2020 Tokyo Olympics will recycle e-waste to make medals

For the first time in the history of Olympics, medals will be made from metal recovered from old cell phones and laptops

 
Published: Monday 18 February 2019

The 2020 Olympic and Paralympic games in Tokyo will promote recycling and reuse of waste. For the first time in the history of the Olympic games, the medals that will be awarded will be made from metal recovered from old cell phones and laptops. In 2017, the organising committee for the games initiated a project to collect old cell phones and laptops from these metals could be recovered.
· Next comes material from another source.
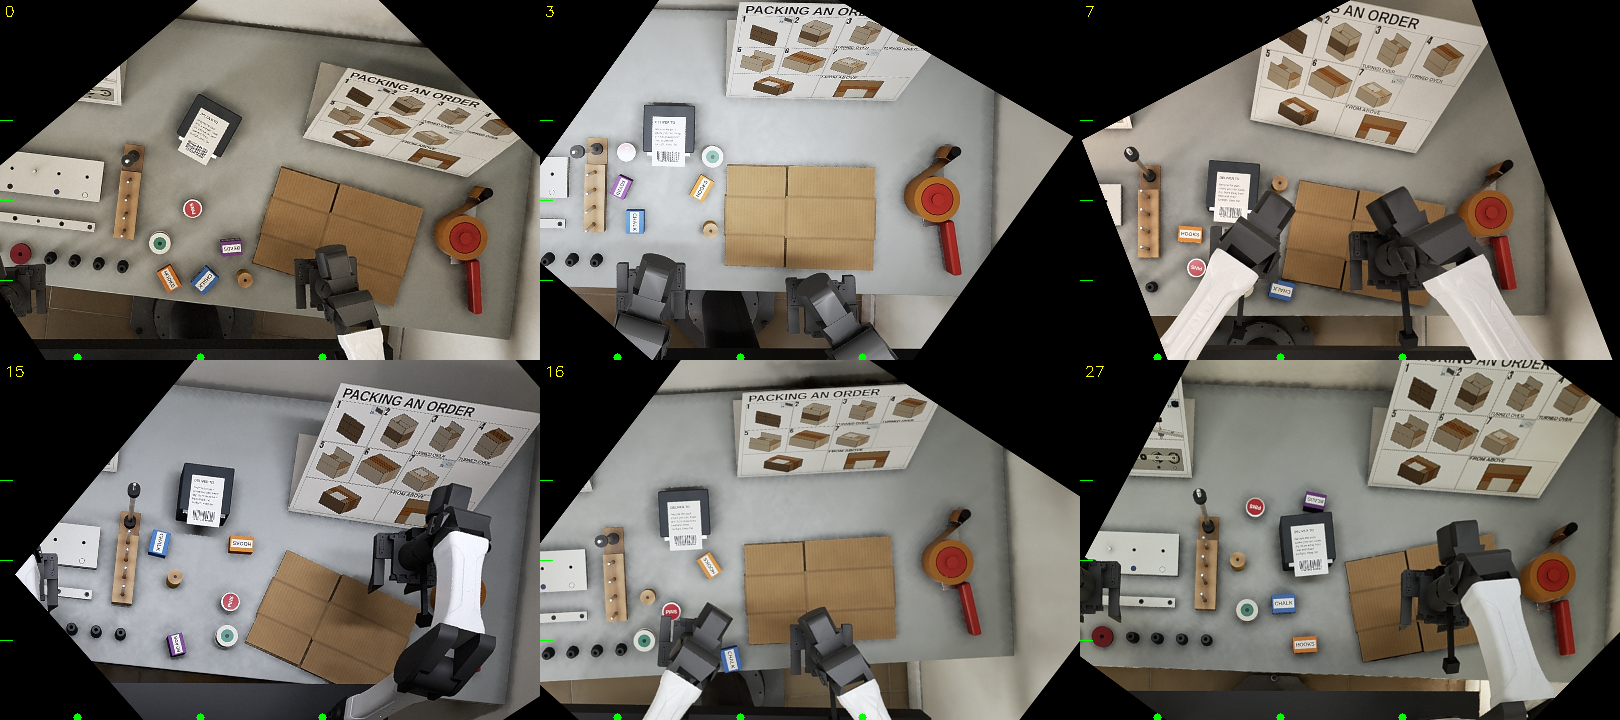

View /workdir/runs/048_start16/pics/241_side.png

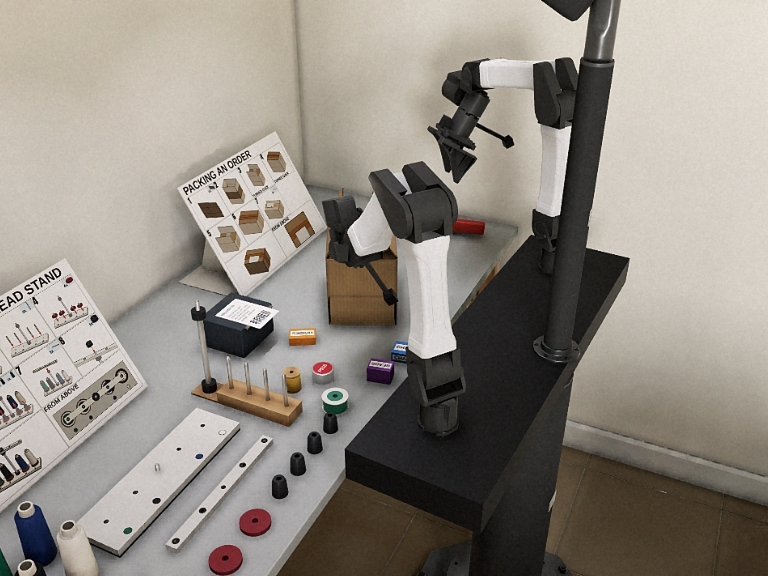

For this project to be successful, the organisers would have to collect 30.3 kg of gold, 4100 kg of silver and 2700 kg of bronze. The organising committee has nearly met its targets. In June 2018, they managed to procure all the metal for their bronze medals. An by the end of 2018, the organisers had managed to procure 85 per cent of their silver and 90 per cent of their gold requirements.

By November 2018, the municipal authorities had managed to collect about 47,488 tonnes of e-waste, while a local Tokyo network provider had collected another five million end of life phones. The organisers are now confident that the remaining metal will be procured by the end of March 2019.

Electronic items like cell phones and laptops contain precious metals in their circuits and mother boards. It is estimated that about 300 grams of gold can be obtained from a tonne of old cell phones. Similarly, to get one gram of silver, three cell phones will have to recycled. The UN has warned that more than 40 million tonnes of E-waste is produced every year, but less than 20 per cent of this waste is recycled. Most this waste are disposed off in municipal landfills or shipped to developing countries.

A similar exercise was also done during the 2016 Olympic Games in Rio. Silver and Bronze medals at Rio contained 30 per cent of recycled metal.